6. (SBU) Lenyibi acknowledged there was frustration over
services and said officials sometimes unrealistically
promised quick action. But he was satisfied that
progress was being made at an acceptable pace. "What
communities want to see is visibility of leadership," he
said, which means that he often scurries into the field
responding to complaints. Just before speaking with the
Reporting Officer he visited the Soul City neighborhood,
where he got an earful from residents recently resettled
in new government housing. Among the litany of problems
they told the Reporting Officer, who visited soon after
the mayor, were no electricity, poorly constructed
homes, frequent flooding and faulty plumbing.

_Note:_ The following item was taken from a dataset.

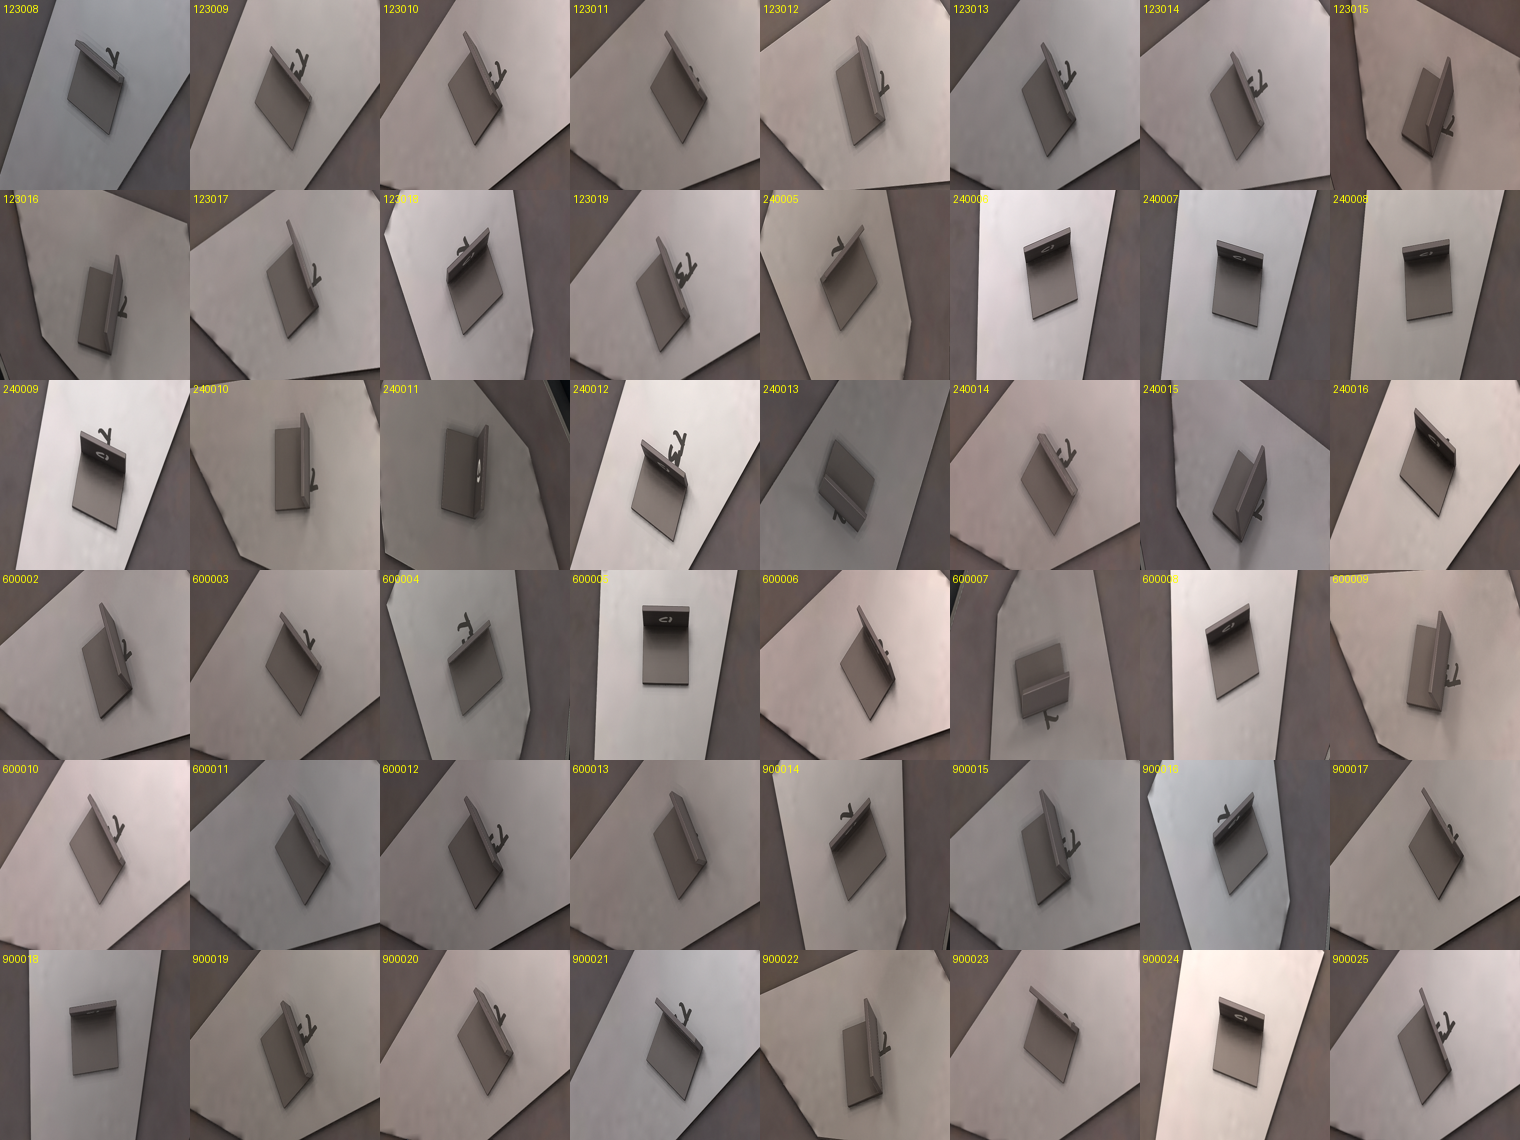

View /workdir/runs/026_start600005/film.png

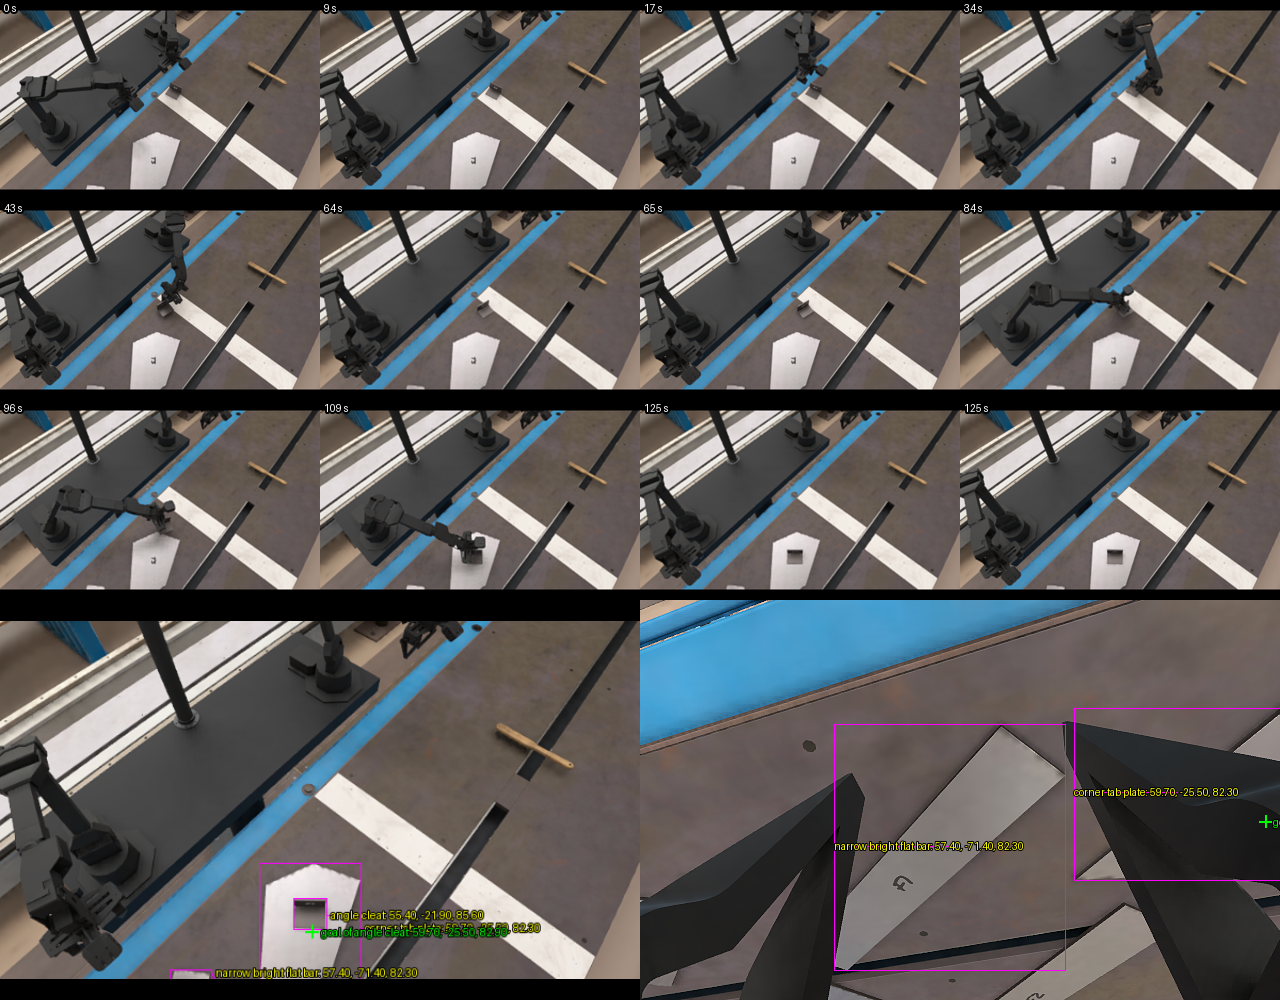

7. (SBU) Sophia Elizabeth Veldtman, a mother of four who
moved into a new Soul City home a year ago, used a broom
as a pointer to show where the walls were cracking and
the cement was falling out. She said that her home
flooded when the rains come. Still, she was thankful she
no longer lives in a makeshift shack in a nearby
shantytown. "I can?t say it is bad. I am just happy with
what the government gave me." Similar sentiments were
heard from other Soul City residents, and when Poppy
Mlambo, speaker of the Sol Plaatje Municipal Council,
drove up in her metallic-red Toyota compact SUV, the few
residents who gathered around treated her with respect.
Yet there was little overt sign of enthusiasm for the
ANC in Soul City other than a sea of campaign posters,
and it was jarring to see a smattering of DA campaign
posters plastered to the walls of homes funded by the
ANC government.

--------------
? And Ensuing Anger
--------------


8. (SBU) The mood was uglier in parts of Greenpoint, an
informal settlement of corrugated-metal shacks just
outside Kimberley proper where residents, many of them
mixed race, earlier threatened to boycott the election
because of lack of services. Their primary complaint was
the continued use of a single communal "bucket" toilet,
whose description by locals so nauseated the Reporting
Officer that he declined to investigate himself. "I
won?t vote March 1," said a man named August as he
repaired a bed headboard in his yard. "Eleven years
voting and my life is still the same. We?re like
stepladders for the politicians." Other Greenpoint
residents who have moved into new, government-supplied
homes were less agitated but still waiting to finally
get electricity. "I can?t use a television, I can?t use
a fridge, I can?t use an iron kettle," Nick Williams,
64, said while standing outside his ramshackle
convenience store.


9. (SBU) Perhaps the most serious local protest over
services came last year when residents of Roodepan
township in northwest Kimberley blocked streets with
burning tires to protest service cuts to those who
couldn?t pay. Romeo Ackeer, whose wife is the local ACDP
candidate for municipal council, said he hears lots of
complaints from residents whose electricity and water
have been turned off. "People are sick and tired. They
don?t want to vote." Immanuel Mokallee, a neighborhood
ANC leader whose lovely home includes a veranda lined
with hedges and pink vincas, saw it differently,
pointing to paved roads and a new community multipurpose
center as recent improvements. He said government was
broadening services as fast as its limited resources
allowed.


10. (SBU) Comment: Many of Sol Plaatje municipality?s
neediest people believe the ANC has not been
sufficiently responsive to their requests for improved
services and housing. While this has only rarely led to
protests and does not endanger the ANC?s local political
dominance in the near term, there can be little doubt
that the ANC risks a further erosion of prestige among
an important core constituency should its perceived
performance not improve. End Comment.